Les quelques actions réalisées grâce à l’U.G.EK sont la construction du dispensaire du village, surtout par ceux qui vivent au Ghana, l’achat du terrain du collège, la construction du marché et le projet d’électrification du village en cours qui est prise en main par ces ressortissants résidant en Europe.

Comme toute œuvre humaine, le parcours de l’U.G.EK n’a pas été effectué sans difficultés. Après 6 ans d’existence, l’union a suspendu ses activités deux 2 ans durant à cause de problèmes de coordination. Après la reprise, les problèmes courants relèvent de la non cotisation par certains membres, du refus de se soumettre à la discipline de groupe, notamment en cas de sanctions, de l’incompréhension consécutive à la prise d’une décision et afin le problème financier qui limite les membres à satisfaire leur ambition pour un meilleur développement du village. Des assises et l’application des textes réglementaires tentent de venir à bout de ces difficultés.

Conclusion

L’expérience d’Ekpui traduit simplement la démarche des citoyens « qui ne veulent pas que l’avenir leur tombe sur la tête ». A travers cette union, les problèmes d’Ekpui sont pris en compte par la population locale et les ressources disponibles, sont planifiées et exploitées pour apporter le changement dans le milieu. Les voies et moyens sont en train d’être recherchés pour une contribution à la résolution des problèmes. La force qui réside dans cette coopération entre les fils et filles d’un même terroir est cette volonté et cette prise de conscience vis-à-vis des réalités du milieu, de l’inexistence d’un État providence et de l’atteinte d’un objectif de mise en valeur d’un territoire sous tous ses aspects. Les intérêts communs à défendre sont pris en compte.

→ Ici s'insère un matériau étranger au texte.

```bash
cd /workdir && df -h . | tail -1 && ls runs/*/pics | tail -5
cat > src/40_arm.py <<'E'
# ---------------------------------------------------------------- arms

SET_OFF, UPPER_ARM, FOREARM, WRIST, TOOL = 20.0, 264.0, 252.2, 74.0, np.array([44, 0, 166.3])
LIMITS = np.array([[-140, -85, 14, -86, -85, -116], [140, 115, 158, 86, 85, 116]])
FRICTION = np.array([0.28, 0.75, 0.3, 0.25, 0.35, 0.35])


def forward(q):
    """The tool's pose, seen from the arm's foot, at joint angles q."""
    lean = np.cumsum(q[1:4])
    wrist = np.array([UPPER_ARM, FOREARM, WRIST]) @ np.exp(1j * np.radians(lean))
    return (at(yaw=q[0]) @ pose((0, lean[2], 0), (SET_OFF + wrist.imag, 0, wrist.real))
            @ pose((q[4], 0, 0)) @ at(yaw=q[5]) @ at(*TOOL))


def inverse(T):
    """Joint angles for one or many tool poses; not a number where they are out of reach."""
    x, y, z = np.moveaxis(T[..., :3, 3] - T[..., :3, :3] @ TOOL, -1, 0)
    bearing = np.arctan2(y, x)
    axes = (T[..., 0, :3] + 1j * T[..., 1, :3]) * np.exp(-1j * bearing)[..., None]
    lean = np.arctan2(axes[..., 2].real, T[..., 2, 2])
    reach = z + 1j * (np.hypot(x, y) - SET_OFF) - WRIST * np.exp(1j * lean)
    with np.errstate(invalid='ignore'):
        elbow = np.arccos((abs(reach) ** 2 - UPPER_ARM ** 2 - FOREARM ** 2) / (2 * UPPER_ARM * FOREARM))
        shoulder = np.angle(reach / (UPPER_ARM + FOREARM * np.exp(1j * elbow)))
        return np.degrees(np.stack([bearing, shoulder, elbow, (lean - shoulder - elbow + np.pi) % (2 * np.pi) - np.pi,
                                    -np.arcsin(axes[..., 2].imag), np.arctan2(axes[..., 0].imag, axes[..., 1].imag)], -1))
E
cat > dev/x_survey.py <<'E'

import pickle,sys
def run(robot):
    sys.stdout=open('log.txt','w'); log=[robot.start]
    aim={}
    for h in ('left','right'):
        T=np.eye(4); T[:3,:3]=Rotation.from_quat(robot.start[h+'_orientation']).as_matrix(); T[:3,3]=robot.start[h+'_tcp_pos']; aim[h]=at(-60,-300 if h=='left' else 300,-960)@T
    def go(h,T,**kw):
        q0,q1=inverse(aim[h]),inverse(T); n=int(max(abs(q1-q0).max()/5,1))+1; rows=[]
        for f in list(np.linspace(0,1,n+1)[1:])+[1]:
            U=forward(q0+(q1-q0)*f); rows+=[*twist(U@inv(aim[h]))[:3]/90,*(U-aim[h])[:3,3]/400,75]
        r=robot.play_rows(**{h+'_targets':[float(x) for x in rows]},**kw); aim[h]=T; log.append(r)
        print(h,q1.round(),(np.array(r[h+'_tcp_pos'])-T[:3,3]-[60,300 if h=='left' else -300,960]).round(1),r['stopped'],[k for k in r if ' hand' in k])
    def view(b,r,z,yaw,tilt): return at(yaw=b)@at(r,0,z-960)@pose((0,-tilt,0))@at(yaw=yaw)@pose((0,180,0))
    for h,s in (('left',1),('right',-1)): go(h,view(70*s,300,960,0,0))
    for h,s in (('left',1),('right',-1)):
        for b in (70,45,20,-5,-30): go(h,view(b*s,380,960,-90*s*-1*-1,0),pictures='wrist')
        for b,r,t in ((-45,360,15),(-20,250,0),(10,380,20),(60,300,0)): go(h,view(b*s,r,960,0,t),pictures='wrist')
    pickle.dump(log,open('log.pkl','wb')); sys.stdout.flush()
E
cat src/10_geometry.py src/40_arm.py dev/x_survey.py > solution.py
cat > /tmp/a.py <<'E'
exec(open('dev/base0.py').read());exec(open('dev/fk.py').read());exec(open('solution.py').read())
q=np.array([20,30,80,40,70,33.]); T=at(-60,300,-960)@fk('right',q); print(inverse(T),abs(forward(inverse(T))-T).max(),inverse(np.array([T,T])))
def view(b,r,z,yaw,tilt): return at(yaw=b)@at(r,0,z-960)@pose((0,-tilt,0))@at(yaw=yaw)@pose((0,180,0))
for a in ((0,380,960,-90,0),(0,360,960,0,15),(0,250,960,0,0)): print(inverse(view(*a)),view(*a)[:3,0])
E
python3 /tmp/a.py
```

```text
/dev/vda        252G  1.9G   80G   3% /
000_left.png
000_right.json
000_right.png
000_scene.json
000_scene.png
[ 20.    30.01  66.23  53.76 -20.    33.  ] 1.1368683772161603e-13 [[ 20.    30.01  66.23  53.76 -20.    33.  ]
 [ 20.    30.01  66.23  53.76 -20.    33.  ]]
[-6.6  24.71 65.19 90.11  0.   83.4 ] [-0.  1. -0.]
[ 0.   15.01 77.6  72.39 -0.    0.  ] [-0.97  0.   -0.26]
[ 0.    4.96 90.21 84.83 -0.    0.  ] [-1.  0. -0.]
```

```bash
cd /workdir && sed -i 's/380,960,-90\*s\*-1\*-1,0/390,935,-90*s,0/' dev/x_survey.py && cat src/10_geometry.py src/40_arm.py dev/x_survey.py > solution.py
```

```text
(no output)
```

Aucune richesse majeure n’est visible sur ce territoire, et en plus, la population active n’y réside pas faute d’importantes ressources à exploiter. Mais l’organisation et la planification ont permis à Ekpui de bénéficier des quelques réalisations qui aident la population dans le commerce, la santé, l’éducation et bientôt l’électrification. C’est un pas vers une autonomisation des acteurs privés et un début d’une dynamique porteuse de changement pour un mieux-être de cette population. Cette association administre également la preuve contraire d’une caricature d’un milieu rural pauvre qui ne peut rien faire sans l’apport extérieur.

Malgré l’effort de l’U.G.EK, il existe évidement toujours des problèmes liés au développement d’Ekpui et qui nécessitent plus de réflexion et de planification, dans toute la mesure où le développement local reste un processus itératif, donc qui s’inscrit dans la durée et repose sur la notion de long terme. Si l’U.G.EK poursuit son chemin et renforce ses actions avec l’appui d’autres partenaires externes, on peut espérer qu’Ekpui décolle complètement.